The lockdown period triggered the consumption of more food as observed by different studies (Mostafa et al. 2021; Nile 2020). The high food consumption is responsible for high waste generation and obesity. The authority took necessary steps by decreasing the waste collection interval time. However, both affected patients who did not test for the disease and normal people dumped the waste in the same site. This co-mixing of material was harmful for the waste collector and many workers were affected while handling these wastes. Again, generation of medical wastes increased drastically during the pandemic. Improper biomedical waste management is responsible for around 5.2 million deaths in Bangladesh every year (Rahman et al. 2020). In Dhaka alone, 206 tons of medical wastes are being generated daily (Rahman et al. 2020). These wastes are being handled improperly and by untrained workers without any safety gears, leading to increased virus transmission among workers. These wastes are sometimes dumped in unauthorized and unprotected areas, affecting human health, and increasing the COVID-19 transmission rate. Therefore, a proper waste management strategy is necessary to overcome this situation. High environmental noise is detrimental to human health, and can be responsible for cardiac arrest, hypertension, and other diseases (Mostafa et al. 2021; Muzet 2007; Zambrano-Monserrate et al. 2020). During the lockdown period, many industries and transportation were not in operation. Thus, considerable reduction of noise was observed. Similar cases were observed in different countries during the lockdown (Ahramonline 2020; Masrawy 2020).

Conclusions

This study found that air quality and other socio-economic factors have been greatly affected by COVID-19 lockdown period. These other factors included the economy, waste management scenario, environmental noise, etc. Both positive and negative impacts of the viral spread containment actions taken by the government have been observed. Negative impacts of the lockdown included economic losses, educational vacation for prolonged periods, difficulties in handling municipal and medical wastes, etc.

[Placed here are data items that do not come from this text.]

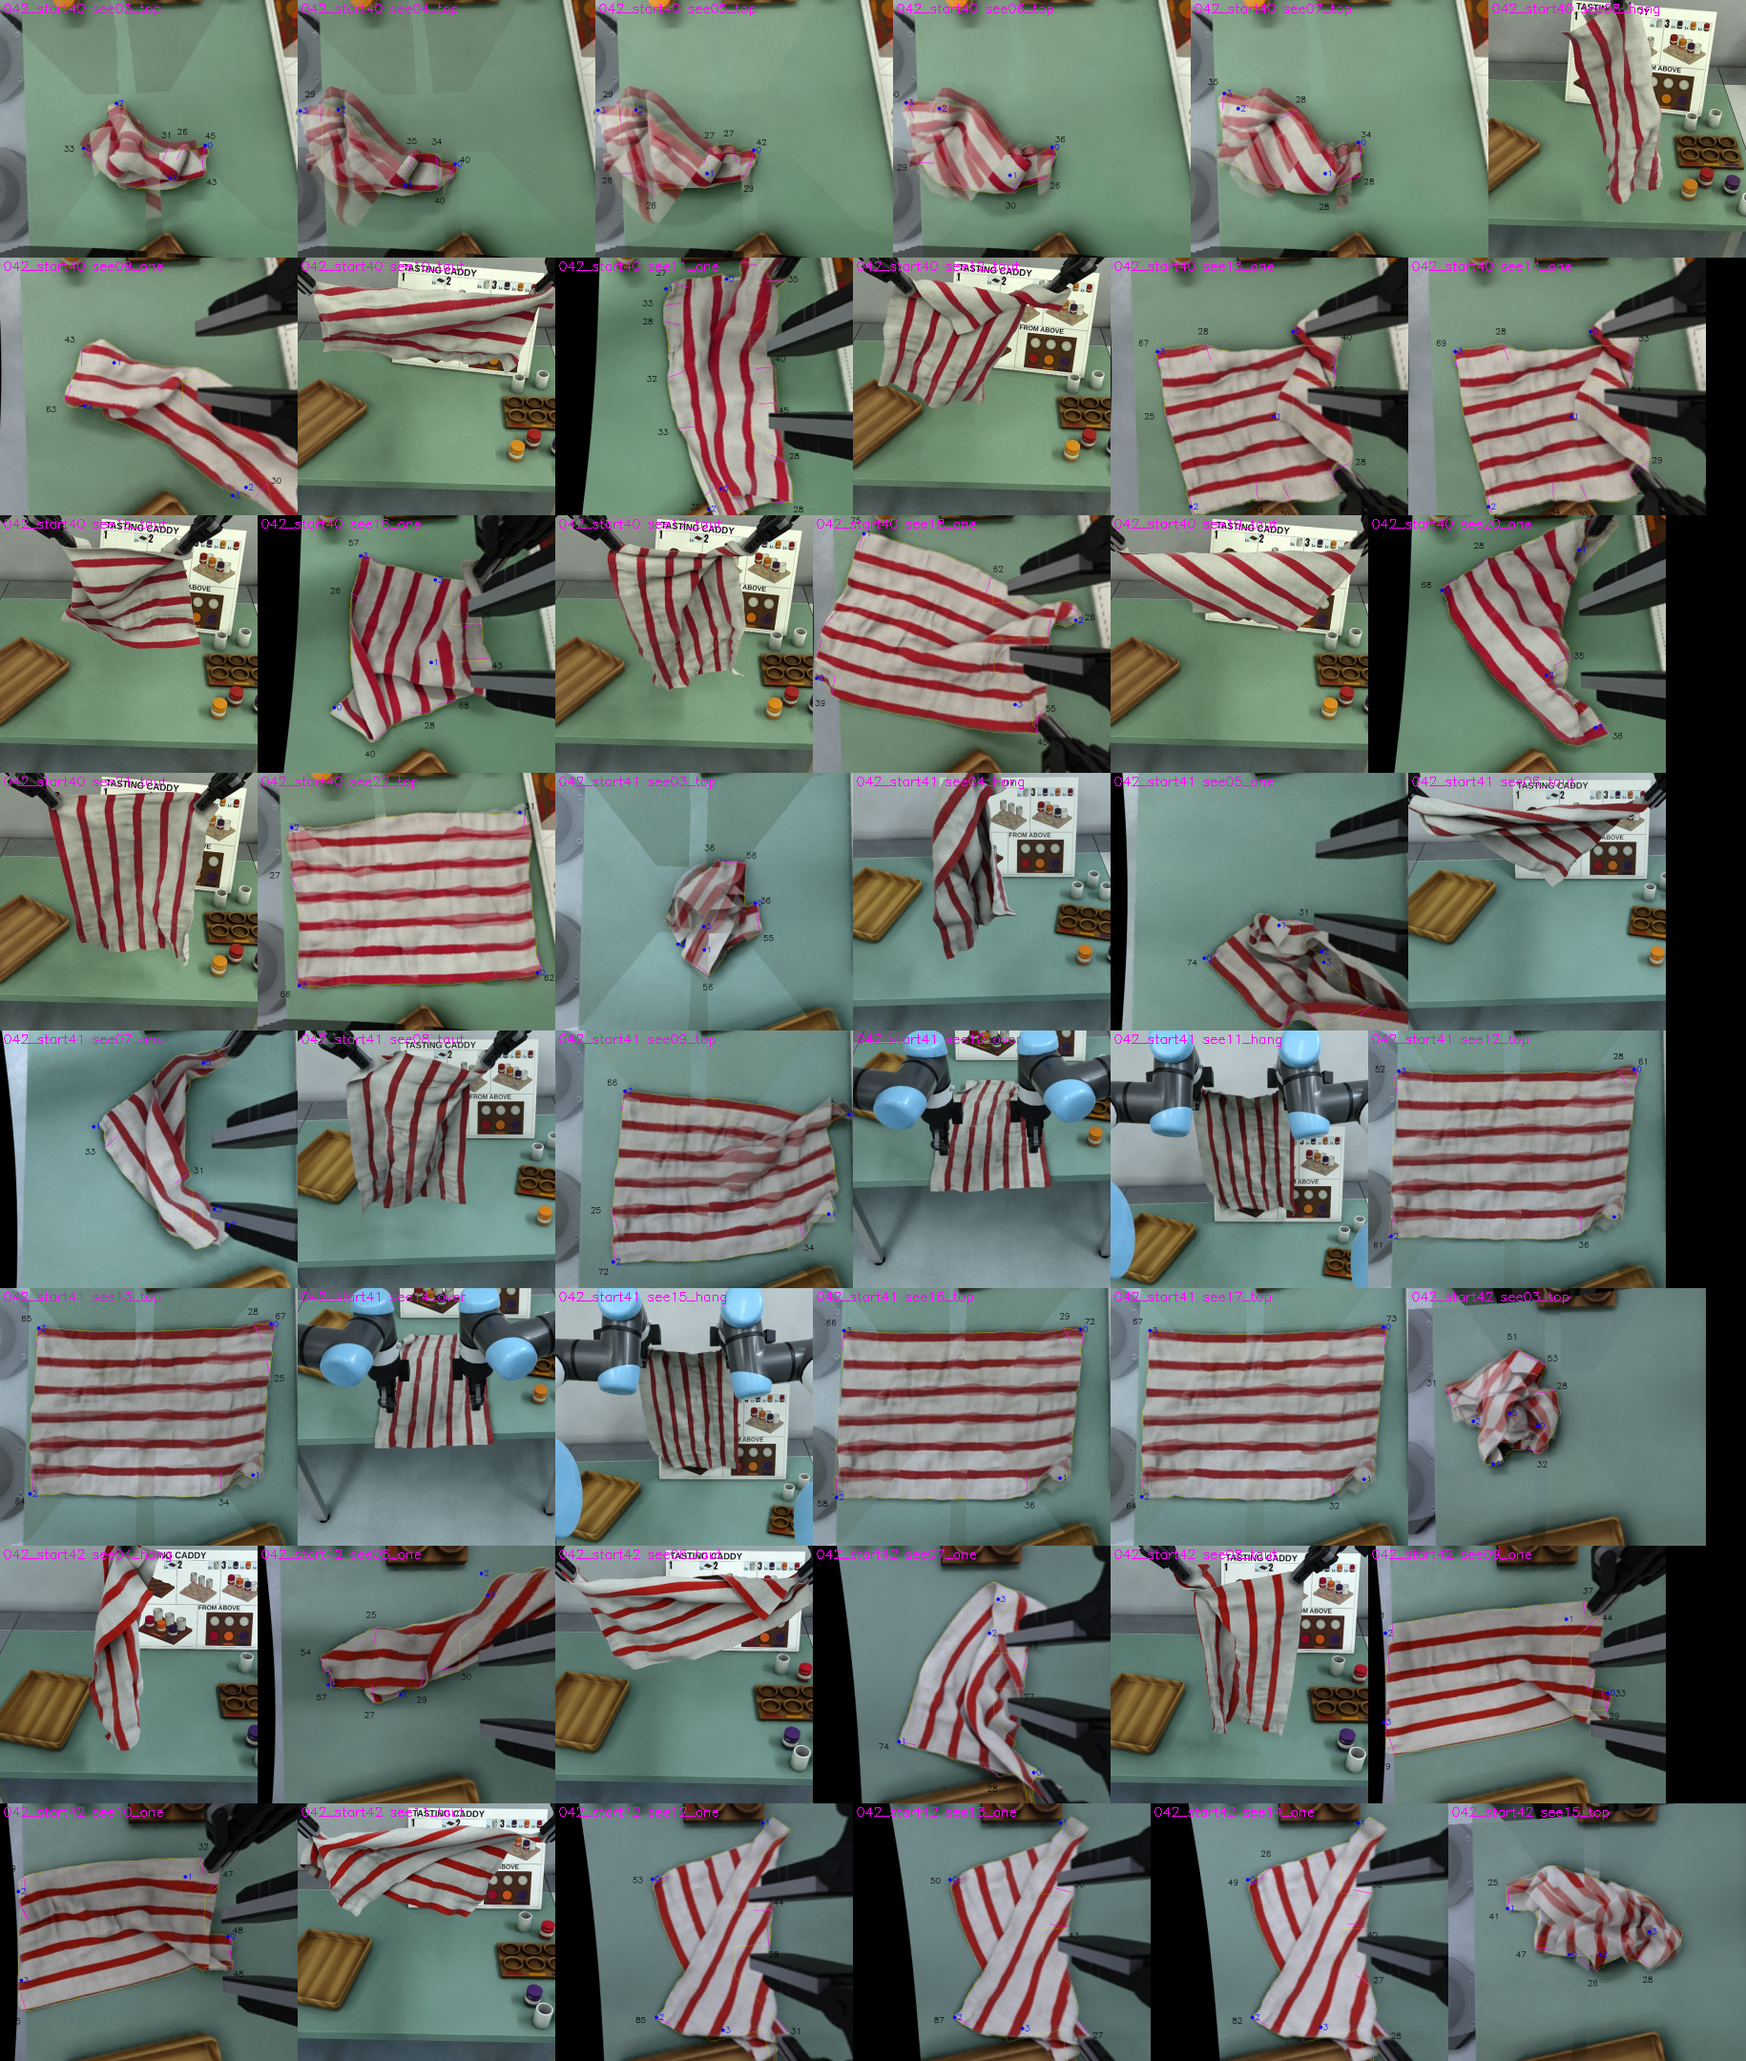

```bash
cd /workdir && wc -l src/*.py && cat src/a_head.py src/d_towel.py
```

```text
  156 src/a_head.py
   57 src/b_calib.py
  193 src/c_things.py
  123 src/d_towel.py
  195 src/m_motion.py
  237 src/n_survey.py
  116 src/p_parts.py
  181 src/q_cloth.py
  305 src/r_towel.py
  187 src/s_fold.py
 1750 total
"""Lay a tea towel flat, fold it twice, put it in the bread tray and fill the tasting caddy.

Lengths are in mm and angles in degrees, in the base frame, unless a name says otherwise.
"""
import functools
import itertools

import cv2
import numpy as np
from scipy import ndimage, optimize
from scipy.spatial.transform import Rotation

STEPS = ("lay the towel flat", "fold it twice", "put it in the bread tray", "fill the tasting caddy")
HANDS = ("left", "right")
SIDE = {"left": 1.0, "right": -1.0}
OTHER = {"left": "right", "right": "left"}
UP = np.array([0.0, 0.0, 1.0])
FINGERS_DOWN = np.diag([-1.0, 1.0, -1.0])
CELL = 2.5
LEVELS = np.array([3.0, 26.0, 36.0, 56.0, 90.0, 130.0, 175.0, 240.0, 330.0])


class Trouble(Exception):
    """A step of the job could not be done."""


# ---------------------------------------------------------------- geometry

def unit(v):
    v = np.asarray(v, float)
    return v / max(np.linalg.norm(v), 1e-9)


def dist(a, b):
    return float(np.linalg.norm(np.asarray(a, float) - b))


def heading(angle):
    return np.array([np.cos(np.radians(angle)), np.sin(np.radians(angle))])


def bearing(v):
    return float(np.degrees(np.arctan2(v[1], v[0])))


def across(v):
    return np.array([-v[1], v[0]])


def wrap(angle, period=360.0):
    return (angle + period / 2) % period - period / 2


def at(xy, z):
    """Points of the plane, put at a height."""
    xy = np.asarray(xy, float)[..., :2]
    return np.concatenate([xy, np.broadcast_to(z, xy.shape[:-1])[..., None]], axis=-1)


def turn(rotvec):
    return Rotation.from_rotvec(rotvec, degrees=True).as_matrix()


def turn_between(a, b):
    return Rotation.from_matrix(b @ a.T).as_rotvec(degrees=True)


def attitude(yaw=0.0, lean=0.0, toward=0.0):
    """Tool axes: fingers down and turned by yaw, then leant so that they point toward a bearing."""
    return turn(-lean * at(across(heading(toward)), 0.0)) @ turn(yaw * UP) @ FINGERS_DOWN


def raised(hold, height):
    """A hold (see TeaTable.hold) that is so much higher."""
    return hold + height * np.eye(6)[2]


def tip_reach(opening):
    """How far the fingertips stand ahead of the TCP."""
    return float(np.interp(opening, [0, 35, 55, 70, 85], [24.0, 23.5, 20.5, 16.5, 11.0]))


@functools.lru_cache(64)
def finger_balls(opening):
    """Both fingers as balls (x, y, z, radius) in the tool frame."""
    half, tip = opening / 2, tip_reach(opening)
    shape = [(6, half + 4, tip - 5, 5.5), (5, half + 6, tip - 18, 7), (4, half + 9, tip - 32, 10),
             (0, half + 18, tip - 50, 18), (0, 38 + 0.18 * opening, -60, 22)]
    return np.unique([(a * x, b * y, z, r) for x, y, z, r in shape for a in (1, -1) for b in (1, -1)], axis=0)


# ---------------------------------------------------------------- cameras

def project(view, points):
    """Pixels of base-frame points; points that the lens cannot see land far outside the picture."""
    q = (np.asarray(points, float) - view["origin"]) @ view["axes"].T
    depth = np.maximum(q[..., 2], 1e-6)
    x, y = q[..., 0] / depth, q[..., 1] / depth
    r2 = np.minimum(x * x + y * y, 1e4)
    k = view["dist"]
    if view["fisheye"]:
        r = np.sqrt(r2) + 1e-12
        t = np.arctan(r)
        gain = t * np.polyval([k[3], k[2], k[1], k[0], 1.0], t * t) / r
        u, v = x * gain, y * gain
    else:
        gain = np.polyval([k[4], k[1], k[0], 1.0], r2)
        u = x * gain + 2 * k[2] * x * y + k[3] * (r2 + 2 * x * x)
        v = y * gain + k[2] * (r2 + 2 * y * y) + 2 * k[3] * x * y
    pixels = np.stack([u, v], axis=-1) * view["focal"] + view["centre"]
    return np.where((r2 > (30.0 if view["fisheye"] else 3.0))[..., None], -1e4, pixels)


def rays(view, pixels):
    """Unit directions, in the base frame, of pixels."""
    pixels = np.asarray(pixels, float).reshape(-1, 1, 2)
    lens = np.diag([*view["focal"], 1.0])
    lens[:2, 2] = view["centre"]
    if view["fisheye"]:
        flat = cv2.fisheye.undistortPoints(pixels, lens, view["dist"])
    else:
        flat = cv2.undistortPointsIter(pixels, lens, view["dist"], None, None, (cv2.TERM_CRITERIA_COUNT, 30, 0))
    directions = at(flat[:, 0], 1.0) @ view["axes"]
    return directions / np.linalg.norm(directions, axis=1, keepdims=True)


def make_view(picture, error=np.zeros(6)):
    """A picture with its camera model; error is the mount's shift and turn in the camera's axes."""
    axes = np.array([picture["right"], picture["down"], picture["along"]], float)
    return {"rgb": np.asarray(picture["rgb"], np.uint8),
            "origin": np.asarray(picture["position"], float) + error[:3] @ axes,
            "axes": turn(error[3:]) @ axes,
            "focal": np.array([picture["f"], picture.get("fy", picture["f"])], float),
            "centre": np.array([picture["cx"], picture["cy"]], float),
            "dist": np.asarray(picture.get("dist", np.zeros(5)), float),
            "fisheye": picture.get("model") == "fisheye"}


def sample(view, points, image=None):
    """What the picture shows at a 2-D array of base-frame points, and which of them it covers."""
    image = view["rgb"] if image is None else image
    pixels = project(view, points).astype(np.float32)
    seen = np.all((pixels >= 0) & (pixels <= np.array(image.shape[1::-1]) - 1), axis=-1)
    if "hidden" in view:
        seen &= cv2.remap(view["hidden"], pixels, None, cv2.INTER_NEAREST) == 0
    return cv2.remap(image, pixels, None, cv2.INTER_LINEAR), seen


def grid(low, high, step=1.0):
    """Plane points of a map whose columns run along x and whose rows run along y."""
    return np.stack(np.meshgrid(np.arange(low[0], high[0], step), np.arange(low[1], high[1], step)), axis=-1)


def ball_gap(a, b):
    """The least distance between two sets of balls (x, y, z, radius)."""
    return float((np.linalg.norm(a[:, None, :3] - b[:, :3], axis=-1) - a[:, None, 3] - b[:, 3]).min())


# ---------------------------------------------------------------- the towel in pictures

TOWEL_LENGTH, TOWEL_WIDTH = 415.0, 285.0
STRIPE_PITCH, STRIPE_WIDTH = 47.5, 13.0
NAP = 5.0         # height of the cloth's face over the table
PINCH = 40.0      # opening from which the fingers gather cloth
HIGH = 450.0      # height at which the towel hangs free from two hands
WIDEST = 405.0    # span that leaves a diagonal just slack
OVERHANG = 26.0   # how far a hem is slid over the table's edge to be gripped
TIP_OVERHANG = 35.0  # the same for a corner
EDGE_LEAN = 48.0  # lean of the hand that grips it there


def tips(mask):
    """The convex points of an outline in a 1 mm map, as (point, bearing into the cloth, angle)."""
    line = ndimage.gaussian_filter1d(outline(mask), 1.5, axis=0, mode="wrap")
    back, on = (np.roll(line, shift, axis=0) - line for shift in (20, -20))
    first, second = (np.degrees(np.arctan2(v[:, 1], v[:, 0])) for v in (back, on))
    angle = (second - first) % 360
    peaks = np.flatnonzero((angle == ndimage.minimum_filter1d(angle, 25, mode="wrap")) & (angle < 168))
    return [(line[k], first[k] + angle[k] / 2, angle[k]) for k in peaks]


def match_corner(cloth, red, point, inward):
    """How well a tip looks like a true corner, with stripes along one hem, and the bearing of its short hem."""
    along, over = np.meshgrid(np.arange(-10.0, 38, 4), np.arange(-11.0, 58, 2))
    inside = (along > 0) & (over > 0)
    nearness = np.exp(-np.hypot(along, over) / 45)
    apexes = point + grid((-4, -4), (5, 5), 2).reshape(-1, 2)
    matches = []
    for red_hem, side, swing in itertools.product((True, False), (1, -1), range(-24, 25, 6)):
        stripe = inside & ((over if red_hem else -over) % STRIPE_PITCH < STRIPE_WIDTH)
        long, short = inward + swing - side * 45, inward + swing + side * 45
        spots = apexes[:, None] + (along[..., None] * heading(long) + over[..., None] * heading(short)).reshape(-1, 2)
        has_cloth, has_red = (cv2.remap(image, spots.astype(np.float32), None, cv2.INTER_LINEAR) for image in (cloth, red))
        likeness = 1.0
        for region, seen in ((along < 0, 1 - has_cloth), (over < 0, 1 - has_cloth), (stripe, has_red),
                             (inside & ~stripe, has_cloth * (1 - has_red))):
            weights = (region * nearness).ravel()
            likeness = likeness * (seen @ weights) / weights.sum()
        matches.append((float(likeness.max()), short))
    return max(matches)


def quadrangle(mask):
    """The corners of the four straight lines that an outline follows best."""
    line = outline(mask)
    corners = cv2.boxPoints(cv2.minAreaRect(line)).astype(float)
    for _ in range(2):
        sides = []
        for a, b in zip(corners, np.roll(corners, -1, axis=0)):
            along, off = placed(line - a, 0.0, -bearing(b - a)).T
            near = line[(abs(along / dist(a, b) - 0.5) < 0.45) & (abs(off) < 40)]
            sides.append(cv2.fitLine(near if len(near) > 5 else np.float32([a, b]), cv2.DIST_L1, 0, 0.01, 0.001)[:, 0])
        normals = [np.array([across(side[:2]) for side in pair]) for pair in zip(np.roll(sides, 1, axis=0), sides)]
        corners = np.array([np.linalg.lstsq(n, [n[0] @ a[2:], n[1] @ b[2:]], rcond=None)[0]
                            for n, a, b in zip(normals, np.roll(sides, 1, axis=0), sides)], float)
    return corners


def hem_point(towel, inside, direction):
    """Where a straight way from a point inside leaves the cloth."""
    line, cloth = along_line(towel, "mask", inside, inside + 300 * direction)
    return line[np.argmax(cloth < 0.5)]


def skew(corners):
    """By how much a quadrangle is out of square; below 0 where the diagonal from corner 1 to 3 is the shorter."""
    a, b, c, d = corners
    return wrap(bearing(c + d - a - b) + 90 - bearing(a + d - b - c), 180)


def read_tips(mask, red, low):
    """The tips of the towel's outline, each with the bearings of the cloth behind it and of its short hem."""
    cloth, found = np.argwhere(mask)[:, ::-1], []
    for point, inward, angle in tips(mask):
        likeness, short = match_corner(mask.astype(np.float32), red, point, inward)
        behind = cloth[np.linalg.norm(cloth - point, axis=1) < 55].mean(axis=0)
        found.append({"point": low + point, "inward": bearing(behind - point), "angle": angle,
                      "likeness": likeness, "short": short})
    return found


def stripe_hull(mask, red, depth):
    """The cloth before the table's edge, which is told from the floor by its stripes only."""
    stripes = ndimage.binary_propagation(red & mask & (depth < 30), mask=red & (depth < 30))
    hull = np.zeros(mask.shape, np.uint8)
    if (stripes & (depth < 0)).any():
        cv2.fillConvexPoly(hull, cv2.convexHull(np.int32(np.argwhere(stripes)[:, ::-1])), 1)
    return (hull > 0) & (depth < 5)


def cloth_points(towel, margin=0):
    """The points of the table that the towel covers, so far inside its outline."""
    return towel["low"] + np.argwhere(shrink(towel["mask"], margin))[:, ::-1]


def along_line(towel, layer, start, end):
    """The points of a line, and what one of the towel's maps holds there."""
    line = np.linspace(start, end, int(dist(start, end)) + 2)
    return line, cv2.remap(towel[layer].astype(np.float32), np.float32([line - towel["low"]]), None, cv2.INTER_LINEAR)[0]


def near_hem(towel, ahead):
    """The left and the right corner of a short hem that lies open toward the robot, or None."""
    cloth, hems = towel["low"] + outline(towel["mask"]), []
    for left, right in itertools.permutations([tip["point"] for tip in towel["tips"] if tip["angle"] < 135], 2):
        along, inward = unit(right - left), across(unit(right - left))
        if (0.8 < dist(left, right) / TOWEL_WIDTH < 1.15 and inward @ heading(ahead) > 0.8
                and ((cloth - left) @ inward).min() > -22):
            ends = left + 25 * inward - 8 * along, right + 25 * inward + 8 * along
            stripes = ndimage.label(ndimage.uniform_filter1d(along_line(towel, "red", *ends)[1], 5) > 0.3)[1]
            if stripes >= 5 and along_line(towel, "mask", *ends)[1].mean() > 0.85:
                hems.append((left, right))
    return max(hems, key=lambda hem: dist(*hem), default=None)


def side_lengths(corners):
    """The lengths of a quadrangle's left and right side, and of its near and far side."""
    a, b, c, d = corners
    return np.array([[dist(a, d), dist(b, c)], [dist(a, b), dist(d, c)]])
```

Conversely, positive impacts have been observed for environmental pollution, especially air pollution. Considerable improvements of different air quality parameters, such as NO2, O3, CO, SO2, PM2.5, PM10, AOD, and black carbon emissions, have been observed during lockdown period. To assess changes in these variables, satellite data and CAMS data from Rajshahi were used. However, the air quality improvements were not sustained with substantial increases in all the air pollutants being observed in the post-lockdown period. The lockdown period resulted in large economic crises in Bangladesh. Thus, the government was unable to invest more for clean air development and the gains during the lockdown were lost. Statistical analyses showed statistically significant differences in the measured variables among the lockdown, pre-lockdown, and post-lockdown stages.

Relationships between daily confirmed case rates and the different air pollutants were estimated using linear regression. PM10 had a weak positive association with case rates, while the others showed weak negative associations. Variations of different meteorological variables, such as average temperature, dew-point temperature, average wind speed, and precipitation with daily COVID-19 case rates, were also presented in this study. All the meteorological variables showed weak positive correlations with the COVID case rates. A drastic deterioration of air quality in Rajshahi city was observed in post-lockdown stage. Thus, it is recommended that the government takes necessary steps and applies strict laws to protect the environment, and provides a balance between economic growth and a sustainable environment. It is expected that this study could serve as the basis for future research of the assessment of environmental and meteorological behavior in relation to COVID-19 for other parts of the world.